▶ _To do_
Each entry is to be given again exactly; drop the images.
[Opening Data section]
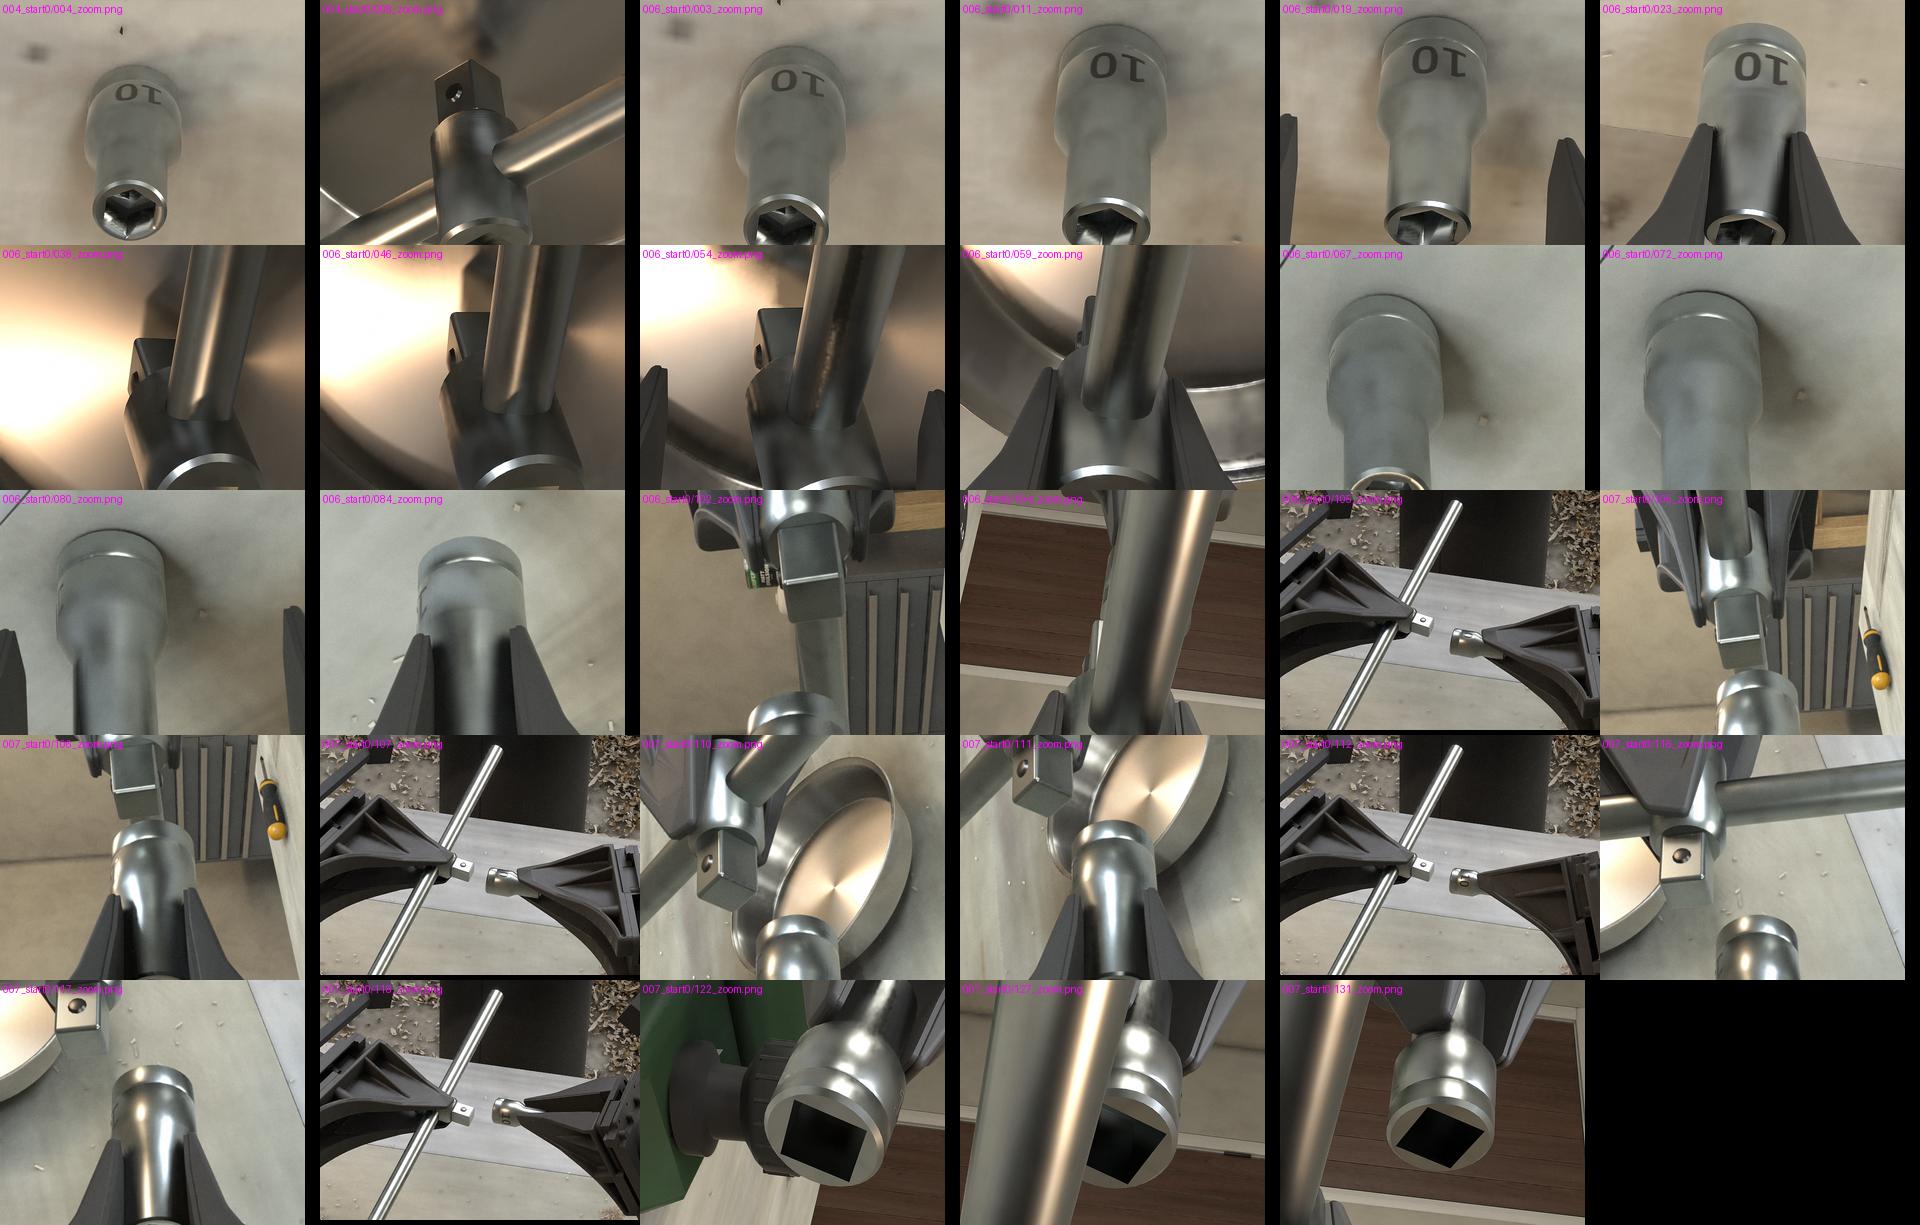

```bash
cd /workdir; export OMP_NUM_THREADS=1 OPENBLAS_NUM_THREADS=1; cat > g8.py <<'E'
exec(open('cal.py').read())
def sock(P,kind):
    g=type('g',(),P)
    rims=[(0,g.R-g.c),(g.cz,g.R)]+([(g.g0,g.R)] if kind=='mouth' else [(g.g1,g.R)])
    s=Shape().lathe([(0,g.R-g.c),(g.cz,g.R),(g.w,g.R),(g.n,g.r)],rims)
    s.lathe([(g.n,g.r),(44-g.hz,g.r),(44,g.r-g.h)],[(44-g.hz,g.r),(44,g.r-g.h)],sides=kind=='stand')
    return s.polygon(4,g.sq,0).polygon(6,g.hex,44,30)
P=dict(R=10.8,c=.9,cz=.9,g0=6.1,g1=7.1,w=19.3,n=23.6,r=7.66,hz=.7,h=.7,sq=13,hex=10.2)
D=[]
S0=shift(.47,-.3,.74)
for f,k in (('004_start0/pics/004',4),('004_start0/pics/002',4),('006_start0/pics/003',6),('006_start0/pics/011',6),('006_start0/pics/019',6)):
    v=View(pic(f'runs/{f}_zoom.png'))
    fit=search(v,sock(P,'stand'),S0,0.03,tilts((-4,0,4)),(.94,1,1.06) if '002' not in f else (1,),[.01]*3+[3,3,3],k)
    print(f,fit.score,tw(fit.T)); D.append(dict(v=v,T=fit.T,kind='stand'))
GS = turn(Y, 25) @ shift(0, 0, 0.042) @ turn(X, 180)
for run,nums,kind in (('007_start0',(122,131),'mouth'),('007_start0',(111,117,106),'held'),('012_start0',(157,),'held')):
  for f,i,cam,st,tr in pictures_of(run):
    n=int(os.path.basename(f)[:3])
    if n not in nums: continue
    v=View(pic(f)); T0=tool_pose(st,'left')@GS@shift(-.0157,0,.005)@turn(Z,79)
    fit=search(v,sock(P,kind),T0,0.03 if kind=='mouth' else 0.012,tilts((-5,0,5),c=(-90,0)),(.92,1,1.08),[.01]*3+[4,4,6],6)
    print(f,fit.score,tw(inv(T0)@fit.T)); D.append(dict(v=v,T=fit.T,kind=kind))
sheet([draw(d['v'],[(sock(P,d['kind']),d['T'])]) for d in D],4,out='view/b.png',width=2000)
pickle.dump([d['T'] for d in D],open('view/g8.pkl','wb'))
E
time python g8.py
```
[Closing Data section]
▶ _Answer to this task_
```bash
cd /workdir; export OMP_NUM_THREADS=1 OPENBLAS_NUM_THREADS=1; cat > g8.py <<'E'
exec(open('cal.py').read())
def sock(P,kind):
    g=type('g',(),P)
    rims=[(0,g.R-g.c),(g.cz,g.R)]+([(g.g0,g.R)] if kind=='mouth' else [(g.g1,g.R)])
    s=Shape().lathe([(0,g.R-g.c),(g.cz,g.R),(g.w,g.R),(g.n,g.r)],rims)
    s.lathe([(g.n,g.r),(44-g.hz,g.r),(44,g.r-g.h)],[(44-g.hz,g.r),(44,g.r-g.h)],sides=kind=='stand')
    return s.polygon(4,g.sq,0).polygon(6,g.hex,44,30)
P=dict(R=10.8,c=.9,cz=.9,g0=6.1,g1=7.1,w=19.3,n=23.6,r=7.66,hz=.7,h=.7,sq=13,hex=10.2)
D=[]
S0=shift(.47,-.3,.74)
for f,k in (('004_start0/pics/004',4),('004_start0/pics/002',4),('006_start0/pics/003',6),('006_start0/pics/011',6),('006_start0/pics/019',6)):
    v=View(pic(f'runs/{f}_zoom.png'))
    fit=search(v,sock(P,'stand'),S0,0.03,tilts((-4,0,4)),(.94,1,1.06) if '002' not in f else (1,),[.01]*3+[3,3,3],k)
    print(f,fit.score,tw(fit.T)); D.append(dict(v=v,T=fit.T,kind='stand'))
GS = turn(Y, 25) @ shift(0, 0, 0.042) @ turn(X, 180)
for run,nums,kind in (('007_start0',(122,131),'mouth'),('007_start0',(111,117,106),'held'),('012_start0',(157,),'held')):
  for f,i,cam,st,tr in pictures_of(run):
    n=int(os.path.basename(f)[:3])
    if n not in nums: continue
    v=View(pic(f)); T0=tool_pose(st,'left')@GS@shift(-.0157,0,.005)@turn(Z,79)
    fit=search(v,sock(P,kind),T0,0.03 if kind=='mouth' else 0.012,tilts((-5,0,5),c=(-90,0)),(.92,1,1.08),[.01]*3+[4,4,6],6)
    print(f,fit.score,tw(inv(T0)@fit.T)); D.append(dict(v=v,T=fit.T,kind=kind))
sheet([draw(d['v'],[(sock(P,d['kind']),d['T'])]) for d in D],4,out='view/b.png',width=2000)
pickle.dump([d['T'] for d in D],open('view/g8.pkl','wb'))
E
time python g8.py
```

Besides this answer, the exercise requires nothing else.